5. Her
An inventive and often ingenious futuristic sci-fi/romance that’s subtle with the sci-fi, but a little heavy with the romance. From the design to the concepts, it really delivers on creating its world and in evoking thoughts with its many “what if” scenarios.
Scarlett Johansson’s voice-acting, Jonze’s directorship, and the way Joaquin Phoenix interacts with the Artificial Intelligence all come together to convincingly humanize something that doesn’t have a body, and is present mostly as just an earpiece.
Although it’s a bit too long and begins to lose sight of its central ideas, the relationship drama was always at the forefront. It’s a love story that’s not unlike many we have seen for decades on the big screen, but this man is in love with his computer. It’s a frightening, disturbing, but nonetheless heartfelt, moving, and an utterly original account of loneliness in the modern age.
- Todd S. Gallows
4. The Past
Marie has asked her ex-husband Ahmad to come to Paris from Tehran so that they can have a proper goodbye and finally some closure. To Ahmad’s dismay, and for unexplained motives, she hasn’t booked him a hotel but instead offers him space in her own home, where she lives with her three children. The film carefully unravels a web of complex relationships – each one tragic, confused, and compelling in its own right. Director Ashghar Farhadi unearths a vast and intricate mosaic of details, stories, and emotions. Each moment feels purposeful, but not contrived.
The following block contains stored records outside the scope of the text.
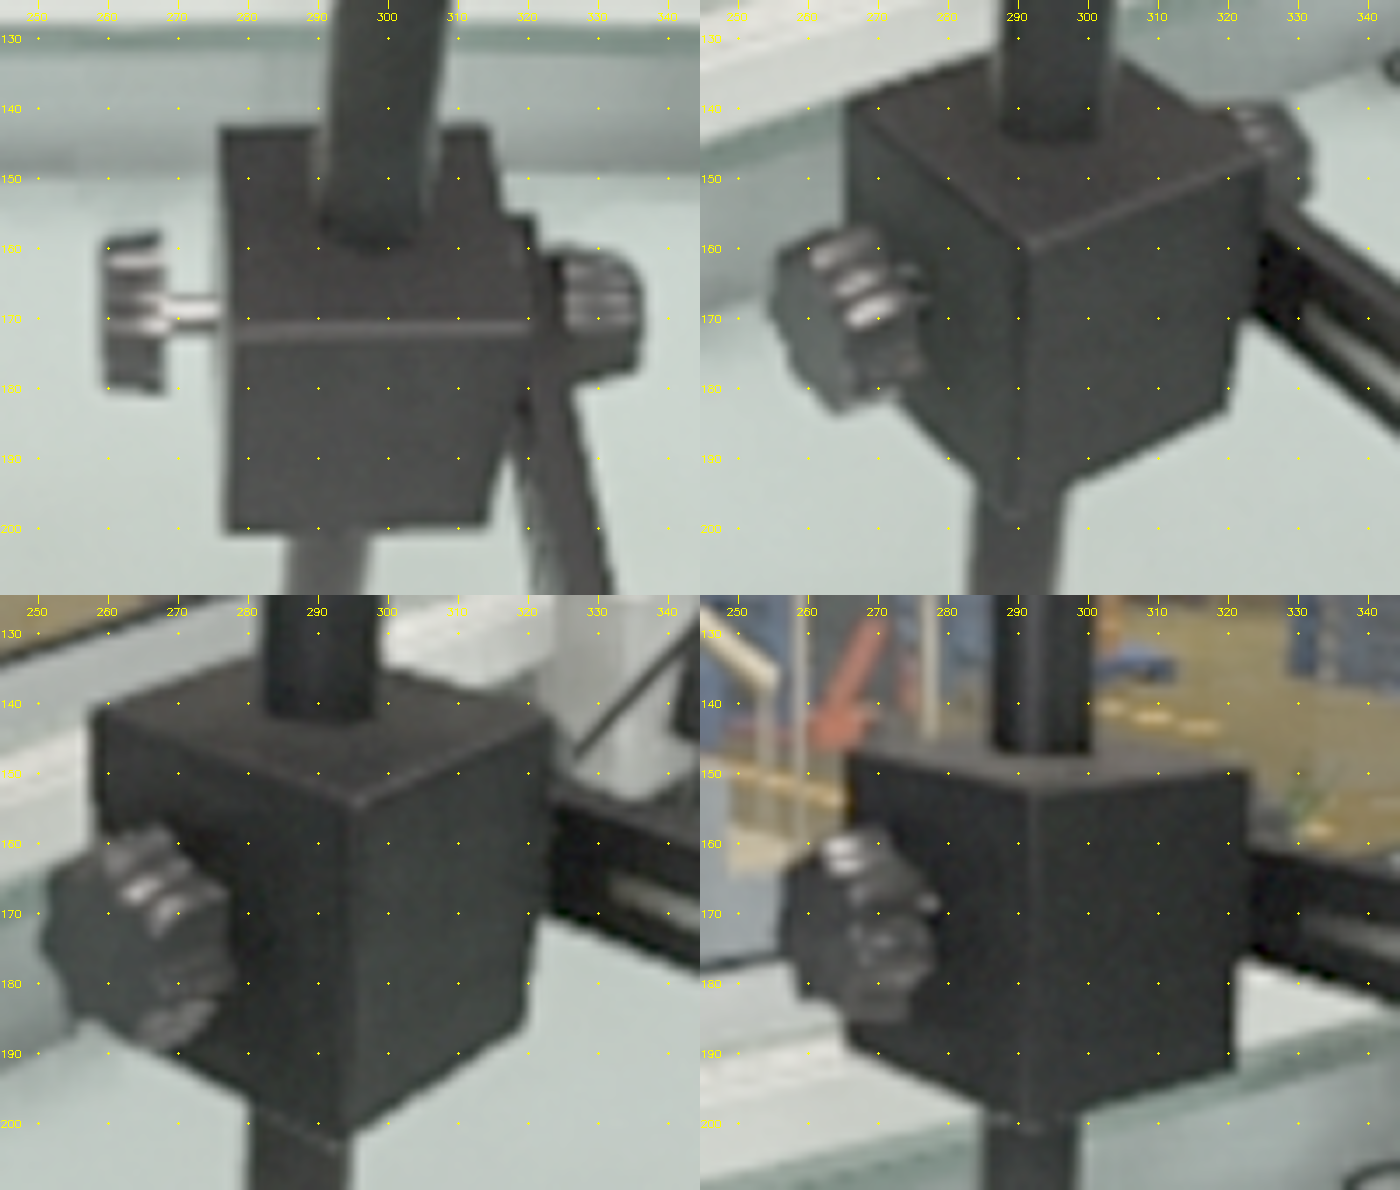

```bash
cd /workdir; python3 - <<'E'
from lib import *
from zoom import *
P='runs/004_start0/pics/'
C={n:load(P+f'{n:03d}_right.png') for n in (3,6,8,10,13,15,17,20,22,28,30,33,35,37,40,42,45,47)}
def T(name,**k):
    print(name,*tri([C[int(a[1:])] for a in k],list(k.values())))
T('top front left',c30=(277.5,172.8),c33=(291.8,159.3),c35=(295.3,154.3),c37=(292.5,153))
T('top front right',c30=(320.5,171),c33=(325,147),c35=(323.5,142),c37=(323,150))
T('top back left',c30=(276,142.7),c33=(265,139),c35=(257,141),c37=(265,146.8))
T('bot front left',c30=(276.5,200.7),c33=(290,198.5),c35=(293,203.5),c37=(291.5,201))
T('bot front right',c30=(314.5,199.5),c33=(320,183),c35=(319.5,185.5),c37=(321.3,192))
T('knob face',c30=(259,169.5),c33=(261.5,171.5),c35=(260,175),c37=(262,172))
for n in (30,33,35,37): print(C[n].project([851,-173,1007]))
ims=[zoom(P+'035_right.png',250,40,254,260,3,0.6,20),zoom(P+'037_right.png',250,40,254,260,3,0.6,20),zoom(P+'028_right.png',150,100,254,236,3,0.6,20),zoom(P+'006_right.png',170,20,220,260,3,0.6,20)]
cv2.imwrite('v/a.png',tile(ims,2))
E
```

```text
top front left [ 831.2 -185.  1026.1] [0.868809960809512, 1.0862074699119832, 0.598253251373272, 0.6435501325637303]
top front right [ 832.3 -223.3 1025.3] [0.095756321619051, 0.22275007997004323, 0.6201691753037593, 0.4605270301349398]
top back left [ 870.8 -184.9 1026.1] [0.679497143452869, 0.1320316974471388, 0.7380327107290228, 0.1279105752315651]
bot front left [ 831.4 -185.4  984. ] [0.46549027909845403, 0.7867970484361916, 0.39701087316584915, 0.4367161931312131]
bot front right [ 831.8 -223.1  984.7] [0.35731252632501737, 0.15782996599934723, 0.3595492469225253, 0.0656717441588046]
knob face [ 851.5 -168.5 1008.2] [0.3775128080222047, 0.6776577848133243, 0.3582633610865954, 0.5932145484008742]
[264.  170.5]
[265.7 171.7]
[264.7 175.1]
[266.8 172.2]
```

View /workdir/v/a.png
Farhadi is a brilliant and skillful storyteller, and some of the themes from A Separation carry over in this film – themes about marriage, domesticity, family, and where and how we place our various histories. The Past is compelling on every level – entertaining with all its plot twists, intellectually engaging with all the questions it asks, and emotionally moving with its beautifully and honestly drawn out characters.
- Bahar Orang
3. Blue is the Warmest Colour
I prefer the French title of this film, La Vie D’Adele: Chapitres 1 et 2, because to me, this was not a film about Emma’s blue hair, but instead the story of Adele, a story that has only just begun. We see her as a shy, confused, and frustrated teenager. We see her as a lover, filled with desire, intensity, strength, and compassion. We see her as a teacher, quiet, patient, careful. The film is composed almost entirely of close-ups of Adele’s face – her blushed and embarrassed cheeks, her loving smile, her tearful eyes. The camera follows her through every little moments – and while some details prove immediately important, others are just part of a larger landscape of her life that is constantly, shifting, growing, and becoming more complete.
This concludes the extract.